“Perché il mio istinto era di mascherarmi e nascondermi? Era la superdonna che c’era in me, la bambina condizionata a non piangere mai o ad avere bisogno”.

Nella sua rubrica inaugurale, la scrittrice Gloria Oladipo condivide il motivo per cui le esperienze emotive delle donne nere meritano non solo una nota a piè di pagina nella conversazione, ma anche un riflettore. “Superwoman Takes a Seat” è un esame crudo e inedito dell’esperienza vissuta della salute mentale delle donne nere – da una donna nera, per le donne nere.
Quando le donne nere restano unite, siamo la forza più potente dell’universo.
— Alfre Woodard
Le donne nere sono la spina dorsale del mondo.
Le donne nere alimentano l’universo. Combattiamo per tutti e per tutto.
Chi sta conducendo la lotta sulla giustizia riproduttiva? Chi guida gli inviti all’azione e le proteste per tutte le vite dei neri? Chi c’è, di volta in volta, per ogni crisi, ogni problema, ogni dolore? Donne nere.
Peccato che non ci sia nessuno per noi. Quando siamo al livello più basso, ci schiaffeggiamo su un sorriso e ginocchiamo le mani in termini di produttività.
Ma ho imparato a mie spese che l’unico modo per superare il dolore è attraversarlo, fianco a fianco con le mie sorelle. Ecco da dove arriva questa colonna, Superwoman Takes a Seat: Exploring Black Women’s Mental Health.
Era una domenica sera, uno dei giorni più deprimenti della settimana. Qualcosa della domenica mi rattrista sempre: la fine della settimana, l’acquaforte grigia del lunedì mattina.

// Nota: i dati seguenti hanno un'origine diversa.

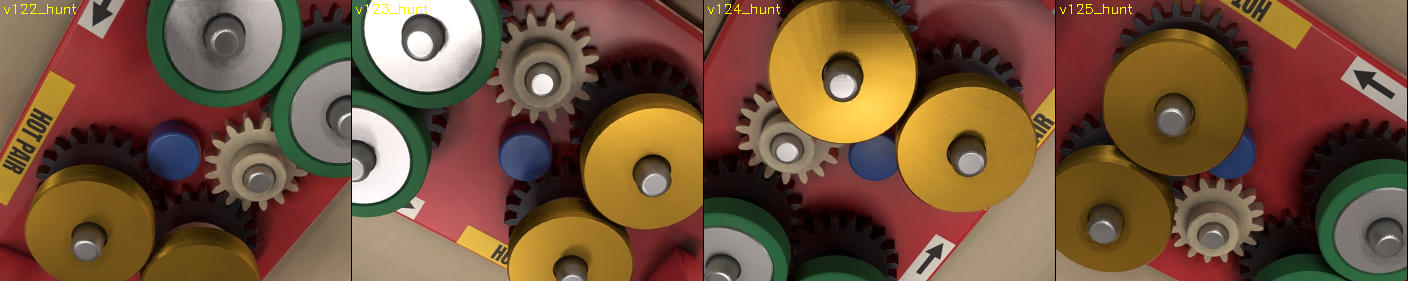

In questa particolare domenica, mi sono seduto nel mio letto nel caos. I miei capelli erano annodati e in un nido. Indosso il pigiama da giorni. La mia stanza era piena di libri e carte, una palestra nella giungla di disordine e detriti. L’odore delle sigarette stantie era intessuto nella mia camicia da notte.
Ero ufficialmente in difficoltà.
Avevo appena concluso una relazione di 6 mesi con qualcuno che mi piaceva davvero (amava?). Tutto quello che potevo fare era piangere, fare un pisolino, piangere e impegnarmi in comportamenti dannosi e autolesionisti.
Quando ci sentiamo a pezzi, fatti a pezzi, cerchiamo qualsiasi cosa per rimetterci insieme.
Il mio io mentalmente sano è uscito dalla finestra. Mi sentivo vuoto, solo, non amato e inutile, quindi ho fatto le cose in linea con il nuovo me.
Tuttavia, alla mia famiglia e ai miei amici, sembravo stare bene. mi sembrava normale. Felice, ottimista, produttivo e sano di mente, anche se non provavo nessuna di queste cose.
Quando siamo al nostro io più basso, è difficile prendere impegni per il benessere mentale. Ci sentiamo indegni. Ci sentiamo maledetti. Ci sentiamo vuoti, usati, patetici e una litania di altre emozioni negative.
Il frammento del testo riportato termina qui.